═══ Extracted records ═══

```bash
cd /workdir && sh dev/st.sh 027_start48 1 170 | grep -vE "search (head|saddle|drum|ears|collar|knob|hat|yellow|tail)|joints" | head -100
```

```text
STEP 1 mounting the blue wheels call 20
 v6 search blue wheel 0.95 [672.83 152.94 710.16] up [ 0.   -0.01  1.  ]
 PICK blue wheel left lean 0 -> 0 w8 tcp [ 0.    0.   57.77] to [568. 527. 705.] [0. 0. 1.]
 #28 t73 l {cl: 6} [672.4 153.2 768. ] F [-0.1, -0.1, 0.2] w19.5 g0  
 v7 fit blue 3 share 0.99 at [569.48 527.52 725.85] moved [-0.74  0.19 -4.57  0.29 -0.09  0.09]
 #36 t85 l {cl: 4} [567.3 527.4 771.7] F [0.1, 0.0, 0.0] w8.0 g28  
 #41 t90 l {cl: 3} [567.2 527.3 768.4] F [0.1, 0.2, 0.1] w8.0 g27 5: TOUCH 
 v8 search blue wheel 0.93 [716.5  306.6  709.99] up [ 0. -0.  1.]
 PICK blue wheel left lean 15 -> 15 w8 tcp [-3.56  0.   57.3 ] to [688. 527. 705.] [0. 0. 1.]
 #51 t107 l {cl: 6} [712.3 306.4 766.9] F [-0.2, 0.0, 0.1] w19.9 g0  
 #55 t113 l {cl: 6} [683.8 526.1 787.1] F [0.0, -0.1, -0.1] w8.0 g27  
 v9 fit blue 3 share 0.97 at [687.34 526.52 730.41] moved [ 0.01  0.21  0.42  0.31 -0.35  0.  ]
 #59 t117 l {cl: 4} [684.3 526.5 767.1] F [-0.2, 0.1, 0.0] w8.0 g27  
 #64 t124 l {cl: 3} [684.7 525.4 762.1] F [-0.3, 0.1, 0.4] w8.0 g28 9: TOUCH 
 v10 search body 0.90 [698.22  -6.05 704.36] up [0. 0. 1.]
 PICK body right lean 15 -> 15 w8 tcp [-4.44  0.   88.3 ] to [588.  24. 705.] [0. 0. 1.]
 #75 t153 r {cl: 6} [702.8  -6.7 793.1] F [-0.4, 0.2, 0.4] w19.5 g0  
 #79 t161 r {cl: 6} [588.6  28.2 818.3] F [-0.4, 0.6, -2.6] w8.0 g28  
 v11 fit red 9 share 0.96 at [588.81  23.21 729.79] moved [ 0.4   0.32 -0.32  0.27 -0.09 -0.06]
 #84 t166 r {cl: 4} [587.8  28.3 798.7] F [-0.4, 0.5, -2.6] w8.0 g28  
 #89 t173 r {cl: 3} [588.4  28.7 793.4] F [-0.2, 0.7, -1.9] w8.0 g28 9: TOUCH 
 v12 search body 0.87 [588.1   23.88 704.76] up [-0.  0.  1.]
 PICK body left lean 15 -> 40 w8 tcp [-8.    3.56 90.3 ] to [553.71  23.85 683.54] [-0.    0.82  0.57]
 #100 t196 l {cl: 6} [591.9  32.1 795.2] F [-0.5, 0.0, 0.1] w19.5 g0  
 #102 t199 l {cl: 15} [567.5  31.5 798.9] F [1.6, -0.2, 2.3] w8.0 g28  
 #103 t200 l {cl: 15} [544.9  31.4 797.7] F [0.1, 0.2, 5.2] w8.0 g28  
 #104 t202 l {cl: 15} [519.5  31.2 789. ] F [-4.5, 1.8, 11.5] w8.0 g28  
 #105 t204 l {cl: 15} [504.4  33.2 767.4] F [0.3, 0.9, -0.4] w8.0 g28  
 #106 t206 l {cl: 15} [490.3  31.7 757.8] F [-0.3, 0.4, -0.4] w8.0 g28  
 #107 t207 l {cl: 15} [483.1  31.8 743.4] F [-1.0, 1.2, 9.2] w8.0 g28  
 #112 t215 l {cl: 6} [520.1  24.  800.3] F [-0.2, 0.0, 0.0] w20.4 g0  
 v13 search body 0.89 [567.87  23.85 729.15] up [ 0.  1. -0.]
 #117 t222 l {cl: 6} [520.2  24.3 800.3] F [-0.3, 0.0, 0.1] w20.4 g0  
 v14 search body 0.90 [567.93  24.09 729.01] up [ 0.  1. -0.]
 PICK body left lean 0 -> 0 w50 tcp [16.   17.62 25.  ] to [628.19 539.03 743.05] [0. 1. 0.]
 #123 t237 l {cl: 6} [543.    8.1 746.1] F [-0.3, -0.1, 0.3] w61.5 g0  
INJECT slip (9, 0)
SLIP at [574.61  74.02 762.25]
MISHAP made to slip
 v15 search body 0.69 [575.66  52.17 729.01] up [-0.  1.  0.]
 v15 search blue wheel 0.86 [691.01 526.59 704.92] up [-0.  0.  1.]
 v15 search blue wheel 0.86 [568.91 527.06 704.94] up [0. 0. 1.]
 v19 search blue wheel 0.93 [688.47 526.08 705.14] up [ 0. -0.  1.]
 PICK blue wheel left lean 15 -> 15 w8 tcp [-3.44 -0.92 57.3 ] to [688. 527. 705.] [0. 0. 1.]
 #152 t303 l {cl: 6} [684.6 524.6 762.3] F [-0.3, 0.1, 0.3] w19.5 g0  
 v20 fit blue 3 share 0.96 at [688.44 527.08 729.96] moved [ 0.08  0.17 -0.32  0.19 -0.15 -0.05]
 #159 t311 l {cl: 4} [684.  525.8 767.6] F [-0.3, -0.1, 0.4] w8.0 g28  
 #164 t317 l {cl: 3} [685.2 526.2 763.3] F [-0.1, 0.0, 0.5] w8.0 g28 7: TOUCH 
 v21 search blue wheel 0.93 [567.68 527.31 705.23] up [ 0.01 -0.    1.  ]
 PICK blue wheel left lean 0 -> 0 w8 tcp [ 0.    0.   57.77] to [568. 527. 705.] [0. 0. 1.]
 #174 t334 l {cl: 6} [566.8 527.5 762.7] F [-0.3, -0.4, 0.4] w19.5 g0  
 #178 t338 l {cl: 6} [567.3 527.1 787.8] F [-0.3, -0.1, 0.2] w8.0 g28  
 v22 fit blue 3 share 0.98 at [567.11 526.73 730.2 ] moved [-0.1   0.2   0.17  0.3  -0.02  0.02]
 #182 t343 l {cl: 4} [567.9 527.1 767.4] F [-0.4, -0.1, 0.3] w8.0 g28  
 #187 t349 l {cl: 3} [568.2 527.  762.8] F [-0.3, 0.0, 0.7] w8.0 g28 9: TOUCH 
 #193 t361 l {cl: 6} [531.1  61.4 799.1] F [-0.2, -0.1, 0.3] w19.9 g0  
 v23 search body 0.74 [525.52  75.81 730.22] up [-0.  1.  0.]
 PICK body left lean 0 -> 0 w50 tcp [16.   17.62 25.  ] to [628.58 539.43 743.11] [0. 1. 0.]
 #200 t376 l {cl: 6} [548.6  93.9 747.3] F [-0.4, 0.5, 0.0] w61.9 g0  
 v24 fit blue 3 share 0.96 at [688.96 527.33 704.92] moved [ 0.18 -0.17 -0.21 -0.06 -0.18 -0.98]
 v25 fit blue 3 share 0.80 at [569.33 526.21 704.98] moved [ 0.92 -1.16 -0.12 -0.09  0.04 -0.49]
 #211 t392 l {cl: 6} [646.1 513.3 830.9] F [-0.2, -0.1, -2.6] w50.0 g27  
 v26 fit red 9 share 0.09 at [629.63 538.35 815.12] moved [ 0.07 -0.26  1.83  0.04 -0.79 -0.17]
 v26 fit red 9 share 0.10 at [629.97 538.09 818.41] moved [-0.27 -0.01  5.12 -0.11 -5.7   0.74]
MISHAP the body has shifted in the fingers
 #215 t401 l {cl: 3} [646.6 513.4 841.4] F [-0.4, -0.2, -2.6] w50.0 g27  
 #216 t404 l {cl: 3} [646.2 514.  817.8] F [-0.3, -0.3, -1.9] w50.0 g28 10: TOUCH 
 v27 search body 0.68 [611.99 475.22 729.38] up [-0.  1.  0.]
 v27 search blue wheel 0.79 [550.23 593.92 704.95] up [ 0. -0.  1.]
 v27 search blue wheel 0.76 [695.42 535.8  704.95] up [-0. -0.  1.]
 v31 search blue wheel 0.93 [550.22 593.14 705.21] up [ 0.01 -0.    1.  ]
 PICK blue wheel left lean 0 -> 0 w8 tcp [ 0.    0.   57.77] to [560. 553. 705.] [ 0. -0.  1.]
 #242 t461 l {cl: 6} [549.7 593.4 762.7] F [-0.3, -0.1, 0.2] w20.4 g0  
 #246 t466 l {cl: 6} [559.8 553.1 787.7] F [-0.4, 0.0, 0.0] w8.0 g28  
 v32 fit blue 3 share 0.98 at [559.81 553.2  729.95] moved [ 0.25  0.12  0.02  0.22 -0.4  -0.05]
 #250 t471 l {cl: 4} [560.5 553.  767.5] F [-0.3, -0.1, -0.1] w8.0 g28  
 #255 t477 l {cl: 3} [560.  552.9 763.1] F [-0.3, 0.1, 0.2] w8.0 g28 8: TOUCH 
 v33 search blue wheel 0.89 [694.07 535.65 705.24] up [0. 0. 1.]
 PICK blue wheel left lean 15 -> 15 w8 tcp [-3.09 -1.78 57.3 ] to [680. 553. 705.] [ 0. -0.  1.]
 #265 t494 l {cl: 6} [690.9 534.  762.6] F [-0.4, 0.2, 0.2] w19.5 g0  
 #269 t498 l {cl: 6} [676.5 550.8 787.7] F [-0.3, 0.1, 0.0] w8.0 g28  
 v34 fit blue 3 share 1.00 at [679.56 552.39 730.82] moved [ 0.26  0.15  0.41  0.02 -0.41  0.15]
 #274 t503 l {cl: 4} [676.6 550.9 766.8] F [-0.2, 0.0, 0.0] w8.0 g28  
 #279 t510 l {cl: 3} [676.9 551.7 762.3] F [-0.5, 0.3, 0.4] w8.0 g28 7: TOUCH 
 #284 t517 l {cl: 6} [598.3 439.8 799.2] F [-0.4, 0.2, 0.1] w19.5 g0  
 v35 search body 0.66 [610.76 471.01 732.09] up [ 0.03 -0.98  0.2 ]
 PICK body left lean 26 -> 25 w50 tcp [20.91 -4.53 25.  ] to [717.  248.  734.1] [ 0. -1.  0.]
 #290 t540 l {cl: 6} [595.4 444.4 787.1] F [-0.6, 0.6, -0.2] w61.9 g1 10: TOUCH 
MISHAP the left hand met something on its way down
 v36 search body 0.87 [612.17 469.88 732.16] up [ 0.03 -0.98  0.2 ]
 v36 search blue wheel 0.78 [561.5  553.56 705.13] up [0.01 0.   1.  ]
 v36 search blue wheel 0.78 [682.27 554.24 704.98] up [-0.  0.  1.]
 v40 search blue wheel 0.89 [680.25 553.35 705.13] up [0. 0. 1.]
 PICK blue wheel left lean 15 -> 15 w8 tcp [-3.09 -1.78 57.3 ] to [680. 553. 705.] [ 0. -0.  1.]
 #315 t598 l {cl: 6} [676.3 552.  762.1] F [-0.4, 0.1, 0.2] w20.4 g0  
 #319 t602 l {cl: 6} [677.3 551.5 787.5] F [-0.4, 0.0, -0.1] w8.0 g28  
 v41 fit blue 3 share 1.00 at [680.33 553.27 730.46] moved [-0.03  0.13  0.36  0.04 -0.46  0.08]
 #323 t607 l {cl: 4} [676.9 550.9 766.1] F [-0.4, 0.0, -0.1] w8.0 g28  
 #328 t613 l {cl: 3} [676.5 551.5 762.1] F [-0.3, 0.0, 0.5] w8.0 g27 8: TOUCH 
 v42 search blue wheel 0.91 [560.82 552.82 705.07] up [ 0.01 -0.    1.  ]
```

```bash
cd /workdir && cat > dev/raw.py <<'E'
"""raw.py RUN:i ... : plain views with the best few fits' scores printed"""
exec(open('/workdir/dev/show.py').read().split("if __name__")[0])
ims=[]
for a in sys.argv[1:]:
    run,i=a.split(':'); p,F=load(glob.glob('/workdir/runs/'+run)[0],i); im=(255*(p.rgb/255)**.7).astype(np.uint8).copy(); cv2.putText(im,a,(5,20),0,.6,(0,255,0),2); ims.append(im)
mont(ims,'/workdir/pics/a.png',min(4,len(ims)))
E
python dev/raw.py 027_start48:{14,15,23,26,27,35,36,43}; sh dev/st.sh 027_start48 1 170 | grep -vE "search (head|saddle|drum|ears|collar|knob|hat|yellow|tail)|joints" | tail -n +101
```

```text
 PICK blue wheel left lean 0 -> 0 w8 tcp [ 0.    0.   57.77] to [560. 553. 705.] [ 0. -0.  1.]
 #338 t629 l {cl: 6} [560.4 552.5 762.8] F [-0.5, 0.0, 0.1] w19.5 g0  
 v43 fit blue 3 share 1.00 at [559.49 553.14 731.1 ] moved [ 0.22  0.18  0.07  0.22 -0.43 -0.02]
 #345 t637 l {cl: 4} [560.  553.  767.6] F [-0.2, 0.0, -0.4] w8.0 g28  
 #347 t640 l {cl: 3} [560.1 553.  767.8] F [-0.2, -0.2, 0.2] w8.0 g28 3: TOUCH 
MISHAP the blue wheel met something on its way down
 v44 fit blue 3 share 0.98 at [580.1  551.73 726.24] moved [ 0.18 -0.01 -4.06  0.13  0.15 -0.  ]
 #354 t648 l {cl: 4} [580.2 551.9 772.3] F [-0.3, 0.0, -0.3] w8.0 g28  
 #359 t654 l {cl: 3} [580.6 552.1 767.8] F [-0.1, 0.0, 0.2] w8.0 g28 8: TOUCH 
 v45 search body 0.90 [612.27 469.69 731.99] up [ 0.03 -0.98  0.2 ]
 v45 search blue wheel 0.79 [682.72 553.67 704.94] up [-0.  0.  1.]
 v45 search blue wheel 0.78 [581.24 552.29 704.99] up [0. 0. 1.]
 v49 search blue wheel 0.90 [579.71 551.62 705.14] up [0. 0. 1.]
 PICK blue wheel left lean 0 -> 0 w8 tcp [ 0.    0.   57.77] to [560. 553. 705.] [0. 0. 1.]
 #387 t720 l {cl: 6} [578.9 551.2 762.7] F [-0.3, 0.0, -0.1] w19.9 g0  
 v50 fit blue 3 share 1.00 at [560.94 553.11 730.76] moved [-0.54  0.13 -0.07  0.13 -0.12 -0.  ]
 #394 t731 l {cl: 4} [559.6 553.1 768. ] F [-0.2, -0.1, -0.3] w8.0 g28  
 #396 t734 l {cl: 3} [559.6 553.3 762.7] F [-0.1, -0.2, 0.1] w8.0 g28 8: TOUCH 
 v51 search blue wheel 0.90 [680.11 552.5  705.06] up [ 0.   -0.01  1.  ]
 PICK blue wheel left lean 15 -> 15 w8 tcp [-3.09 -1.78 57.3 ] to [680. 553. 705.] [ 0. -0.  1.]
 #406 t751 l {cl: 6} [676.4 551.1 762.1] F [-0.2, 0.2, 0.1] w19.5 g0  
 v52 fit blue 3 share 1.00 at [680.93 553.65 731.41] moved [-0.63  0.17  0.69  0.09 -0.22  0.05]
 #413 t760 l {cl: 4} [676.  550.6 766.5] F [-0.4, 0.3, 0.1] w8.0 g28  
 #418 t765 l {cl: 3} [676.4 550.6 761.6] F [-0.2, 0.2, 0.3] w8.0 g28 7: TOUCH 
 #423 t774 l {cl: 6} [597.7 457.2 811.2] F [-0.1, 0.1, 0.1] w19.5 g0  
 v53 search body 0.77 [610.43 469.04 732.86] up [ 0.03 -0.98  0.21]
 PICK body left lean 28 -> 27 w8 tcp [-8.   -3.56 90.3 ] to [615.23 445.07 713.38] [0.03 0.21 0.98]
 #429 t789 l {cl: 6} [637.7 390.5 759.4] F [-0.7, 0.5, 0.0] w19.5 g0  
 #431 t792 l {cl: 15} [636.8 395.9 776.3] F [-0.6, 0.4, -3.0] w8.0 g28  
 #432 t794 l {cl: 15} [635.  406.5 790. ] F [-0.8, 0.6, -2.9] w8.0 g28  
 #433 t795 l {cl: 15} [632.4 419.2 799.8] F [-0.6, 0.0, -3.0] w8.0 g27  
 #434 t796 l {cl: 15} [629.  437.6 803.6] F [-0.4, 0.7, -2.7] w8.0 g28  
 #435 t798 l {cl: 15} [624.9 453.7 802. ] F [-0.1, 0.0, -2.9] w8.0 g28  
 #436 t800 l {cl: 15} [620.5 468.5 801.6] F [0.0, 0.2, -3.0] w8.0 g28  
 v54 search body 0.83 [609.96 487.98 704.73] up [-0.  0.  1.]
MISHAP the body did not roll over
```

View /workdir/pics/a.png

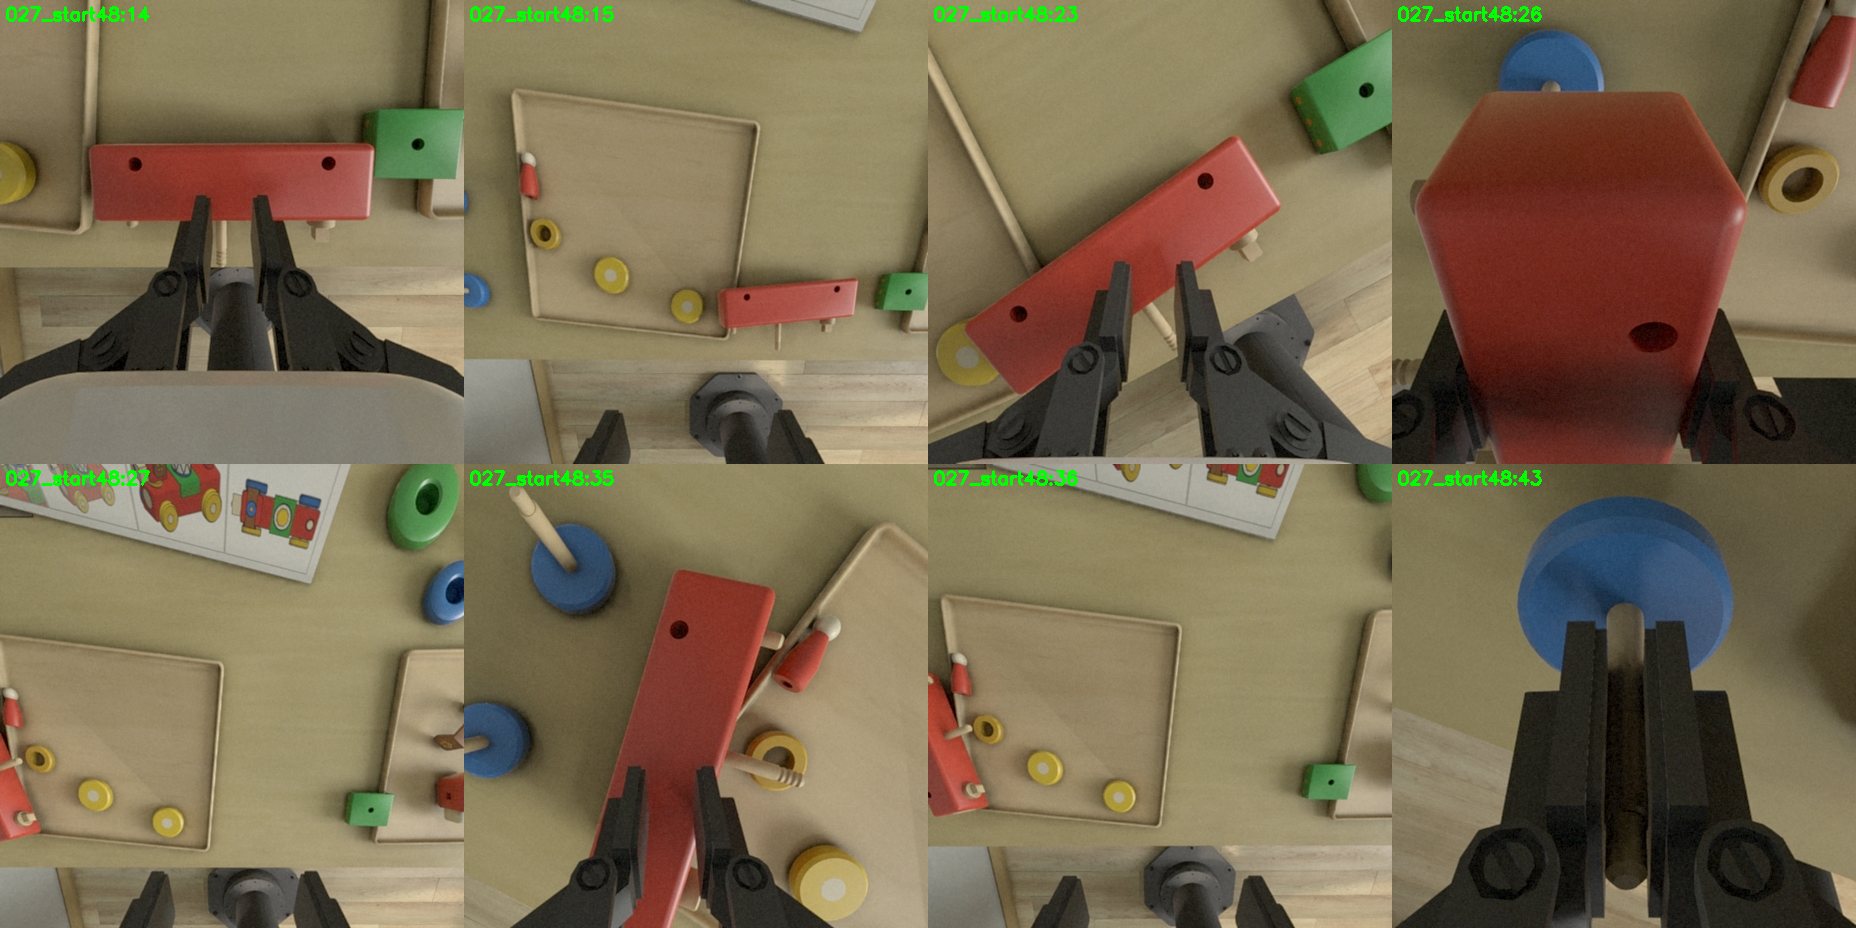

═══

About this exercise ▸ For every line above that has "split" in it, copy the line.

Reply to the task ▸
exec(open('/workdir/dev/show.py').read().split("if __name__")[0])
    run,i=a.split(':'); p,F=load(glob.glob('/workdir/runs/'+run)[0],i); im=(255*(p.rgb/255)**.7).astype(np.uint8).copy(); cv2.putText(im,a,(5,20),0,.6,(0,255,0),2); ims.append(im)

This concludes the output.